I’m exaggerating a bit (I hope), but posts almost like this have crept into our social media. In the current “Nursing Spectrum” (8/22/11), Kathleen Pagana, RN, PhD, offers a CE program addressing the “risks of social networks as they break down the walls separating our personal and professional lives.” (p. 21) In particular, Pagana addresses ways health care professionals on Facebook can violate the HIPAA privacy Rule and/or hospital policies.

If you haven’t reviewed HIPAA lately, now’s the time to do it.  And if you haven’t reviewed your hospital polices regarding your use of social media, now’s the time to do it. BEFORE you write your next Facebook post about what happened at work.

Lawsuits are waiting to happen.  Firings are in the wings.

As I read the article, the word CONFIDENTIALITY scrolled rapidly across my mind. How many times have we heard that word in our nursing programs, in our orientations, and in our jobs?

I’ve had CONFIDENTIALITY drummed into me by my professors at every level of my education, and, in turn, I’ve drummed it into my hundreds of students. NEVER discuss patients on an elevator. NEVER discuss patients when you’re in the cafeteria. NEVER discuss patients with your family and friends.

And, in today’s technology, we have to add, NEVER discuss patients on Facebook. Just think your FRIEND, or your FRIEND’s FRIEND, or your employer, could put pieces together and identify your place of work, your shift, your patient! Think of what damage you could do to your patient. And to yourself.

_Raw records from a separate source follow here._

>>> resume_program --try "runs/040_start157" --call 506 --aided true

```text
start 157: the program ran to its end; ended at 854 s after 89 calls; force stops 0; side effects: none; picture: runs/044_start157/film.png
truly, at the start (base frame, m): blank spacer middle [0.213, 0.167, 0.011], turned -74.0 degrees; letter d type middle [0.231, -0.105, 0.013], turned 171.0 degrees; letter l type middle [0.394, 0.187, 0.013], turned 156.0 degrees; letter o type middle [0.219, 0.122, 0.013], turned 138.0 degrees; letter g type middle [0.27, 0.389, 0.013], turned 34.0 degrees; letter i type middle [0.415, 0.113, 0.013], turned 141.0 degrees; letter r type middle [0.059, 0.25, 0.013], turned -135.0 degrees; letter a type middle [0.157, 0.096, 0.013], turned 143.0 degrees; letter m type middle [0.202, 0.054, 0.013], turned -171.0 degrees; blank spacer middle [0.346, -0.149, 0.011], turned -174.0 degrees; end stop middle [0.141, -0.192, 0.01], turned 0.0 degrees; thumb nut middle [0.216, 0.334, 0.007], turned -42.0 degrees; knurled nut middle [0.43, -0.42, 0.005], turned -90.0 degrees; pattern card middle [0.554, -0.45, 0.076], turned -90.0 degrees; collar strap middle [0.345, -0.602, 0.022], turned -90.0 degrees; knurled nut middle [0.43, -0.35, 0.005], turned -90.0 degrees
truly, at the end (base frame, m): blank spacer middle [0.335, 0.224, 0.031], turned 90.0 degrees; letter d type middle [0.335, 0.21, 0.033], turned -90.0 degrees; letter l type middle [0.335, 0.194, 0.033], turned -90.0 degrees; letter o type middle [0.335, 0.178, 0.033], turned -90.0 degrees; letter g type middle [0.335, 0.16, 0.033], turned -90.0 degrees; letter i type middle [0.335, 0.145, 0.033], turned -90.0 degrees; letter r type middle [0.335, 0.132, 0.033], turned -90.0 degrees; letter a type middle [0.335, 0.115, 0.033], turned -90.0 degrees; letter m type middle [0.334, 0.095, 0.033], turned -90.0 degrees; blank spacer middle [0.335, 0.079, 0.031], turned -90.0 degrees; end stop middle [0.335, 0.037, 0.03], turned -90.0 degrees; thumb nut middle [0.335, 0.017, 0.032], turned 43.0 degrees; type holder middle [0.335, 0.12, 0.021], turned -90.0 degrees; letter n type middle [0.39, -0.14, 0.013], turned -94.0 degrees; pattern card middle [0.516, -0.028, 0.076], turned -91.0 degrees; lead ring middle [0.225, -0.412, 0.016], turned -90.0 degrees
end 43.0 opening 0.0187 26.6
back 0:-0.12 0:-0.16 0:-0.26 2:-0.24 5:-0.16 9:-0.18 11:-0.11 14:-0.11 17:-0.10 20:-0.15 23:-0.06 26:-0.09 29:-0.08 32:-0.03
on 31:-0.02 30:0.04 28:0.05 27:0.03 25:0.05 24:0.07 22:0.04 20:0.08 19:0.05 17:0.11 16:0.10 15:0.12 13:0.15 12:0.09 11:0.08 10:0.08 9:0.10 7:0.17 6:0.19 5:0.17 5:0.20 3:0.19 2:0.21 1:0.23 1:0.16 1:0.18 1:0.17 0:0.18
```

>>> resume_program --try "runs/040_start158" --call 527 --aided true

Once, when I was with students on a psych unit, a student recognized a name as we were listening to report. Her face went pale. Then she told me and the other students that a friend had told her about an acquaintance who’d gone home from work the day before acting funny. Now, how was she not going to let on that she had encountered this person on the unit? (All details are changed here for CONFIDENTIALITY.)

As nurses we often face knowing our patients. And assuring them that we will keep every aspect of their hospitalizations confidential.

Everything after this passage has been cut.